The key to a successful multi-agent system lies in clearly defining agent roles. Each agent needs a precise task, a defined input/output contract, and a specialized prompt. Poorly defined roles lead to overlaps, conflicts, and inconsistent results.
The researcher collects and structures information. It serves as the system's knowledge base.
System prompt (example):
You are a research specialist. Your task:
- Collect relevant information on the given topic
- Structure results into clear sections
- Rate the reliability of each source (1-5)

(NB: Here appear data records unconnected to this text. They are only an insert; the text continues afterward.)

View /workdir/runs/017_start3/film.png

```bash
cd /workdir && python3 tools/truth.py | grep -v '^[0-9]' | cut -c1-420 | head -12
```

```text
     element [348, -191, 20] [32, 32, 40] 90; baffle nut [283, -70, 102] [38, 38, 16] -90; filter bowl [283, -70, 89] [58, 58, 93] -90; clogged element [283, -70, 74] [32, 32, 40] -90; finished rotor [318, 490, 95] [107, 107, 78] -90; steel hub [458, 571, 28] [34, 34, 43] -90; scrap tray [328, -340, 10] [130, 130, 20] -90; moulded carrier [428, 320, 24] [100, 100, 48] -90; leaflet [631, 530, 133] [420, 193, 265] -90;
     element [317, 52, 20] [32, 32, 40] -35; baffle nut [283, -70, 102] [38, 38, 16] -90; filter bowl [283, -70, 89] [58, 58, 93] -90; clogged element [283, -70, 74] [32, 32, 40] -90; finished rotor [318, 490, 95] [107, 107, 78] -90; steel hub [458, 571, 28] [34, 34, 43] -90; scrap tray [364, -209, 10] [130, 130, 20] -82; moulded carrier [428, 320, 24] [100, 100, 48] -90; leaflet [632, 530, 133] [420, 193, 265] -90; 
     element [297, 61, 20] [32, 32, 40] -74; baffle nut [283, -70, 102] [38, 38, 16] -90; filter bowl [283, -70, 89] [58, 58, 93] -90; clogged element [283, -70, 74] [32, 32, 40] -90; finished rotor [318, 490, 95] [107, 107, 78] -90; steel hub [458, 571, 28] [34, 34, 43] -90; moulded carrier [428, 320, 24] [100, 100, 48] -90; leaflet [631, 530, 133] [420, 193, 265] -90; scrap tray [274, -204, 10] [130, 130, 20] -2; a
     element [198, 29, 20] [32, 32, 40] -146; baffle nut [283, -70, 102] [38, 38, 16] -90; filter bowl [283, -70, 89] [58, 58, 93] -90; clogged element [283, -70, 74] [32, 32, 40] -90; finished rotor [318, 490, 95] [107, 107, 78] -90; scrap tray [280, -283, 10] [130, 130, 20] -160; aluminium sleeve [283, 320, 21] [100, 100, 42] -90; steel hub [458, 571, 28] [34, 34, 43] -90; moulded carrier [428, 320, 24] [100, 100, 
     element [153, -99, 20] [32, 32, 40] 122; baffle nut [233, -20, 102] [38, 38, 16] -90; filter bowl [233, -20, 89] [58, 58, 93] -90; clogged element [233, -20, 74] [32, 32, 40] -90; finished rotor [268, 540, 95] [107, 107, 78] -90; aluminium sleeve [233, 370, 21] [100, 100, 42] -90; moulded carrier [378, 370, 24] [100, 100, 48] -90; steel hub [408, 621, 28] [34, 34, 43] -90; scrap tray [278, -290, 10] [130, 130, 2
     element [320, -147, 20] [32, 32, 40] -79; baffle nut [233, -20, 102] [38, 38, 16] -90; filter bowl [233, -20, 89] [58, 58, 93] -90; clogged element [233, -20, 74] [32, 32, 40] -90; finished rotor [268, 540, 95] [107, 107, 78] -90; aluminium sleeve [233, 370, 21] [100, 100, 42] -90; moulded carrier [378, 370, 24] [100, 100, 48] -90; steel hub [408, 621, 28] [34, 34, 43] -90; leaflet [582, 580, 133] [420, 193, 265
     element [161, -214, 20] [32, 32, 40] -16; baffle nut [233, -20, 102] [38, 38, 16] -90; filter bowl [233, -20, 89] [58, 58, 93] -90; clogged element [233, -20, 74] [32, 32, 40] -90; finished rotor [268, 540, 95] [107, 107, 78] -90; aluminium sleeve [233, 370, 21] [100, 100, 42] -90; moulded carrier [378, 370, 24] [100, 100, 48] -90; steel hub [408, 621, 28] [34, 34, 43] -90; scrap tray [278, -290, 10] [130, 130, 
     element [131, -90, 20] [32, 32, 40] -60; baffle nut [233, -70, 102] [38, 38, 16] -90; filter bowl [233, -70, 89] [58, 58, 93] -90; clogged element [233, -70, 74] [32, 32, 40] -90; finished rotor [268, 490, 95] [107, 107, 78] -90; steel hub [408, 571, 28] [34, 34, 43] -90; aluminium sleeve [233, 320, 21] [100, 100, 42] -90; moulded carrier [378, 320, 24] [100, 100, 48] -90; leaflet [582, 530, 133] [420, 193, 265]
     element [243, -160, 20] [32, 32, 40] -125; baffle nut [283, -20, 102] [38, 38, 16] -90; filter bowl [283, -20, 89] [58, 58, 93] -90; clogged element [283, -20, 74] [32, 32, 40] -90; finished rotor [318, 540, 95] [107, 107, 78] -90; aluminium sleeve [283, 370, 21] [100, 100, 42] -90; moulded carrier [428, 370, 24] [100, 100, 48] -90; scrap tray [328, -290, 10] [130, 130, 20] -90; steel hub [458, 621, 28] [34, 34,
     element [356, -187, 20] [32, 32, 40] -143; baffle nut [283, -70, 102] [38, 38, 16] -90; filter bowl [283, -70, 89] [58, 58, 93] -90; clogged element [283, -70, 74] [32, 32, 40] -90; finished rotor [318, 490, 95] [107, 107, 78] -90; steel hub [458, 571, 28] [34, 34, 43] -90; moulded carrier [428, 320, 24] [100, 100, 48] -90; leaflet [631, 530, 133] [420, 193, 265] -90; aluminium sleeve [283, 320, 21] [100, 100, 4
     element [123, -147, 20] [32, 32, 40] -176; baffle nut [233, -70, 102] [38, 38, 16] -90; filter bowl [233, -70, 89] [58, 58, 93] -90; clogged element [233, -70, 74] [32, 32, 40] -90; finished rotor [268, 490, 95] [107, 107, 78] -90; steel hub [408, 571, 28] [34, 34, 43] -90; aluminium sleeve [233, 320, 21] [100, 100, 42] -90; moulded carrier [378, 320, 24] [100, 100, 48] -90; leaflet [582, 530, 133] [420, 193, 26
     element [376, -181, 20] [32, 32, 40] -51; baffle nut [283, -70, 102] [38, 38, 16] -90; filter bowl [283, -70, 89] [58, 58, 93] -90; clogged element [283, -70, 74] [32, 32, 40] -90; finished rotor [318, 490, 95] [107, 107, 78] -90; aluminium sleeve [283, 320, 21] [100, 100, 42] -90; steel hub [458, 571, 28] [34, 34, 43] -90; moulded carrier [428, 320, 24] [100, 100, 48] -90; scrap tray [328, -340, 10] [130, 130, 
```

- Explicitly flag uncertainties
Output format: JSON with { "findings": [], "confidence": 0-100, "gaps": [] }
The writer creates content based on the researcher's findings.
System prompt (example):
You are a content writer. Your task:
- Create well-structured texts based on research data
- Keep the tone professional and accessible
- Use subheadings and bullet points
- Maximum length: 800 words
Input: Research results (JSON)
Output: Formatted text (Markdown)
The reviewer checks quality and provides feedback.
System prompt (example):
You are a quality reviewer. Your task:
- Check factual accuracy against research data
- Evaluate style, structure, and completeness
- Provide concrete, actionable feedback
- Decide: APPROVE, REVISE (with notes), or REJECT
Output format: JSON with { "decision": "", "score": 0-100, "feedback": [] }
Effective agent prompts follow the RACE Framework:
| Element | Description | Example |
|---|---|---|
| Role | Who is the agent? | "You are a financial analyst" |
| Action | What should it do? | "Analyze the quarterly figures" |
| Context | What constraints apply? | "For a Fortune 500 company, in English" |
| Expectation | What does the result look like? | "JSON with metrics and assessment" |
Beyond the three core roles, you can deploy specialized agents:
| Agent | Task | Trigger |
|---|---|---|
| Validator | Schema and format checking | After each agent output |
| Translator | Multilingual output | After the writer |
| Summarizer | Summarize lengthy results | Before the end user |
| Router | Decides which agent acts next | Dynamic pipelines |
| Guardrail | Checks for compliance and safety | Before output |
Define a clear contract for each agent:
{
"agent": "researcher",
"input_schema": {
"topic": "string (required)",
"depth": "shallow | medium | deep",
"max_sources": "number (default: 5)"
},
"output_schema": {
"findings": "array of { title, content, source, confidence }",
"overall_confidence": "number 0-100",
"knowledge_gaps": "array of string"
},
"constraints": {
"max_tokens": 2000,
"timeout_seconds": 30
}
}
Practical tip: Start with three agents (researcher, writer, reviewer) and expand incrementally. Each new agent increases complexity exponentially. Document input/output contracts in a shared schema — this saves debugging time and makes agents interchangeable.